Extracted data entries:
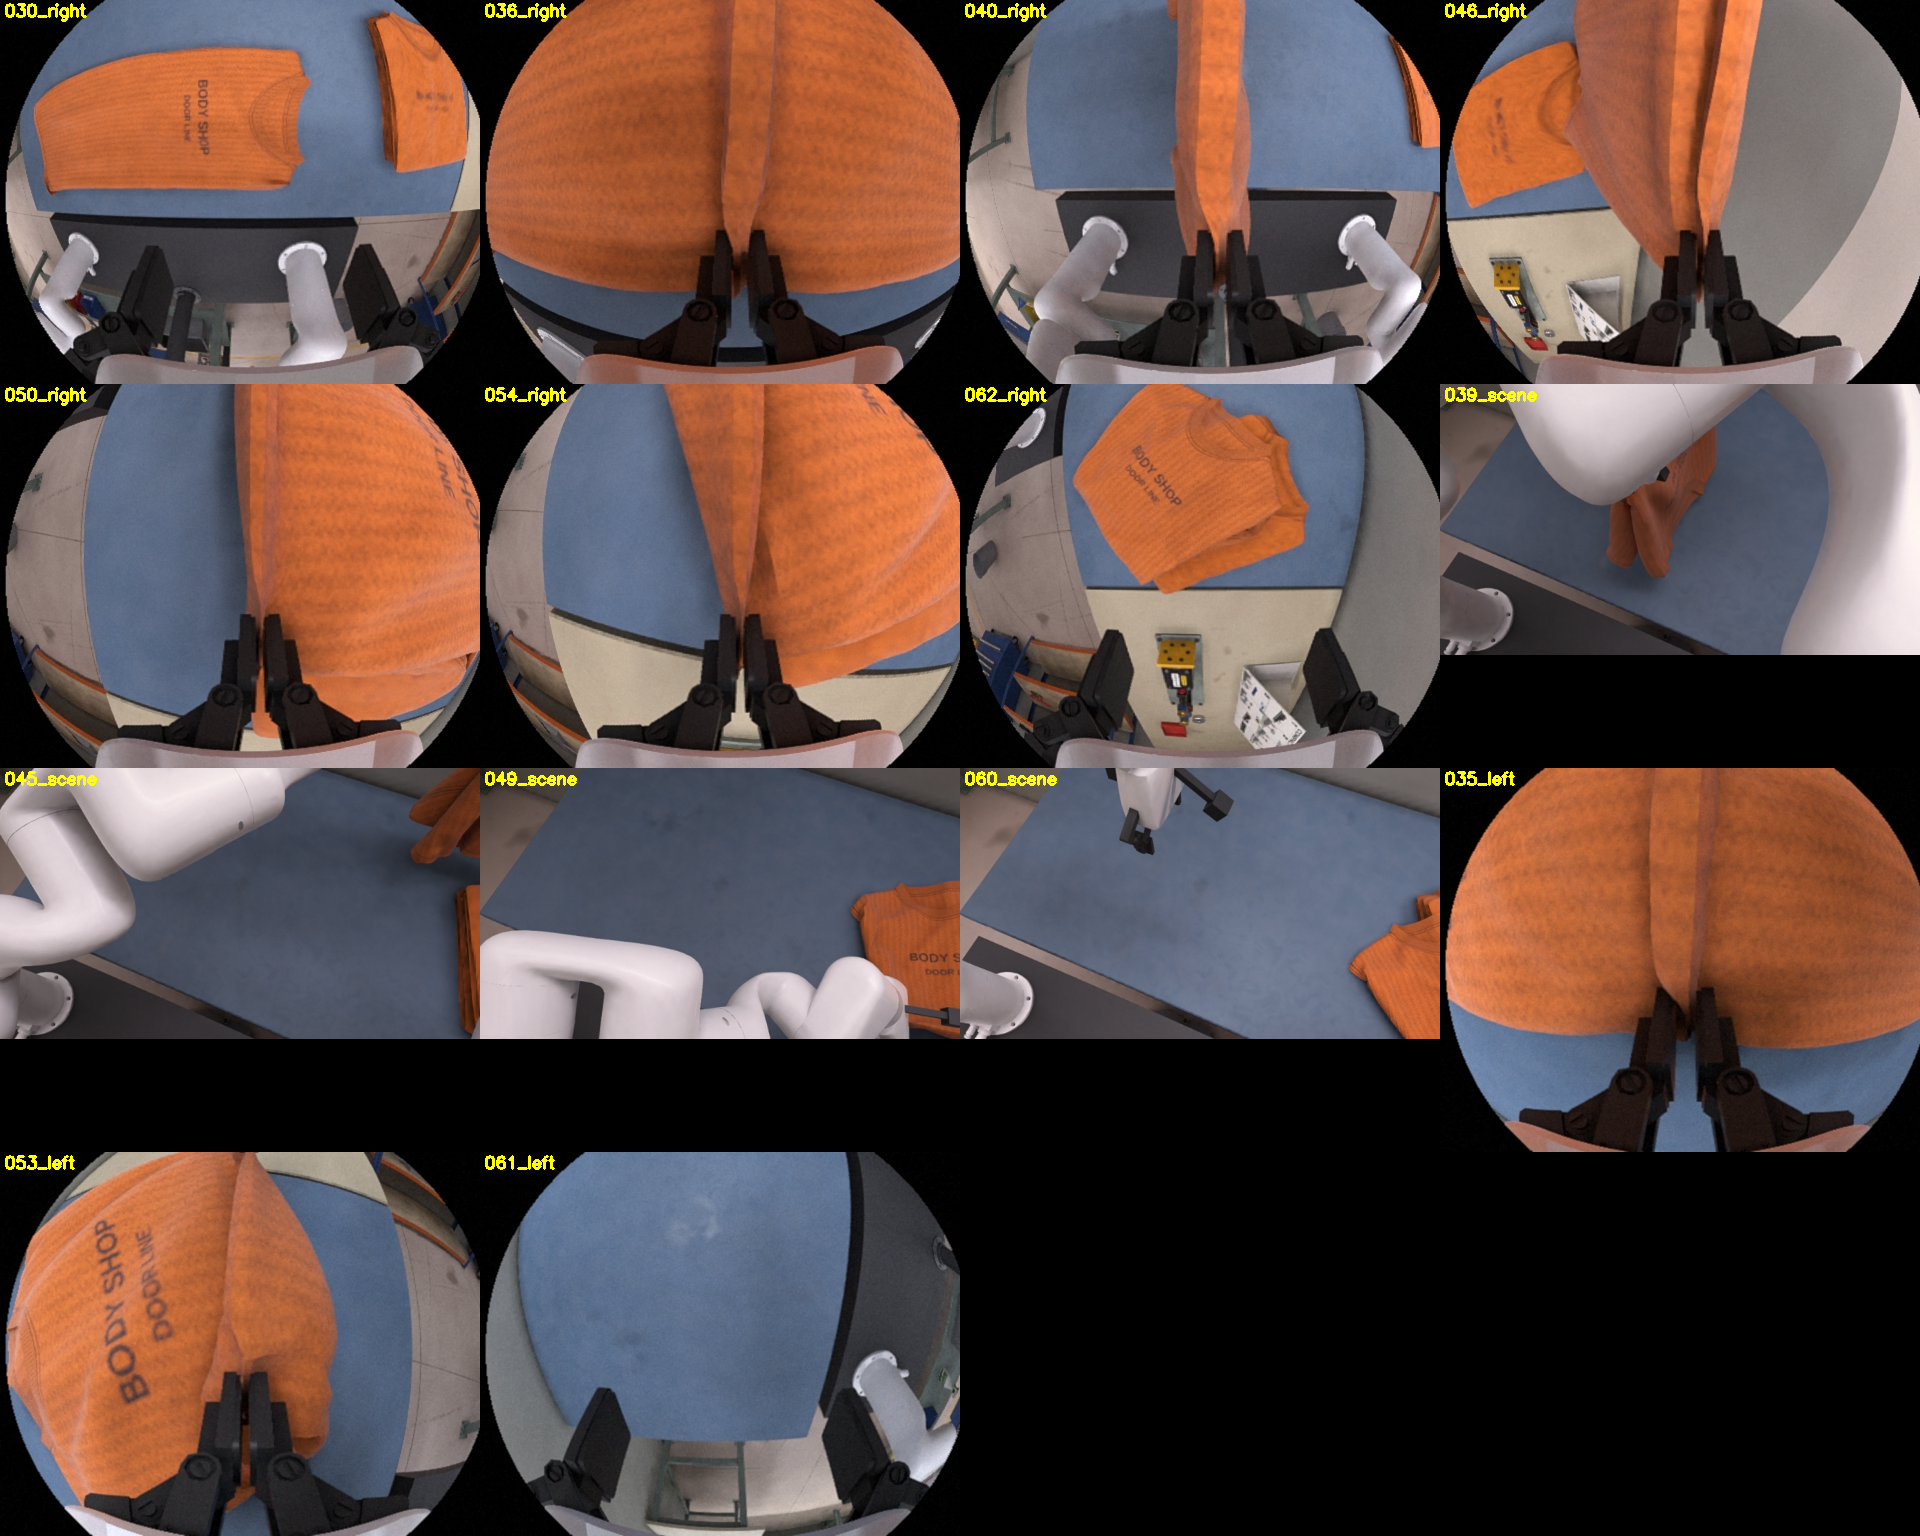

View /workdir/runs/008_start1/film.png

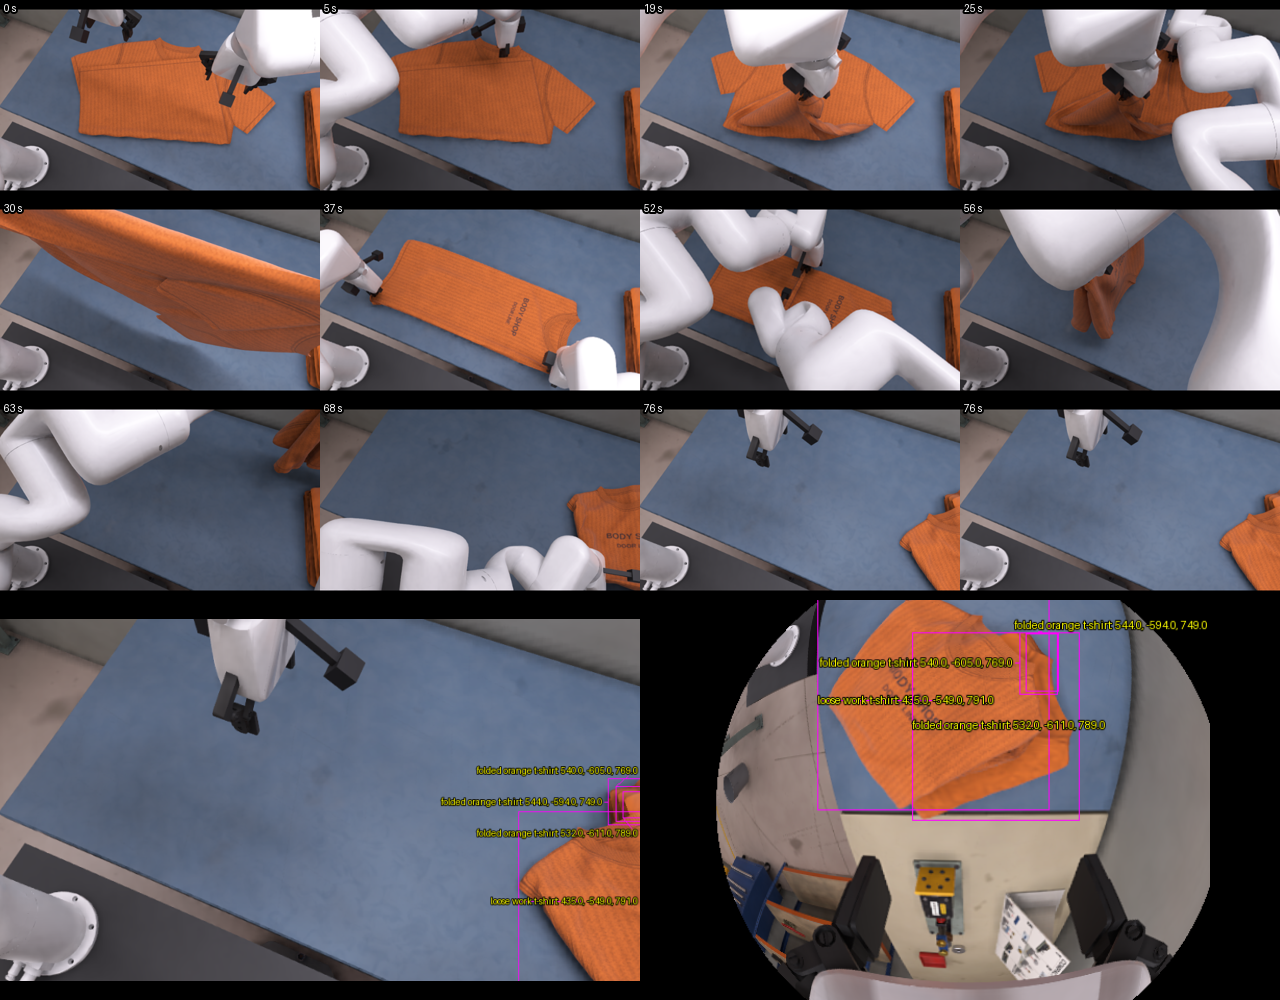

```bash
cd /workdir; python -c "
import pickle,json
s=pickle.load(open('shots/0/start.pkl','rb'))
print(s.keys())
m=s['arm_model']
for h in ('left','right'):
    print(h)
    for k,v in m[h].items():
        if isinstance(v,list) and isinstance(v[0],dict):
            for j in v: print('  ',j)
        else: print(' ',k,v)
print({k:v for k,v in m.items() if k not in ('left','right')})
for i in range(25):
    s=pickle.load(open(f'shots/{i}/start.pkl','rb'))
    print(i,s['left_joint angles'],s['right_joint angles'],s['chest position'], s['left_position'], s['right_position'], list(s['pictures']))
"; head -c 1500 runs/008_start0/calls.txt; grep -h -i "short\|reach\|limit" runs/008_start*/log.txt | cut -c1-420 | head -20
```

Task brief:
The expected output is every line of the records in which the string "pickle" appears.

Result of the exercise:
import pickle,json
s=pickle.load(open('shots/0/start.pkl','rb'))
    s=pickle.load(open(f'shots/{i}/start.pkl','rb'))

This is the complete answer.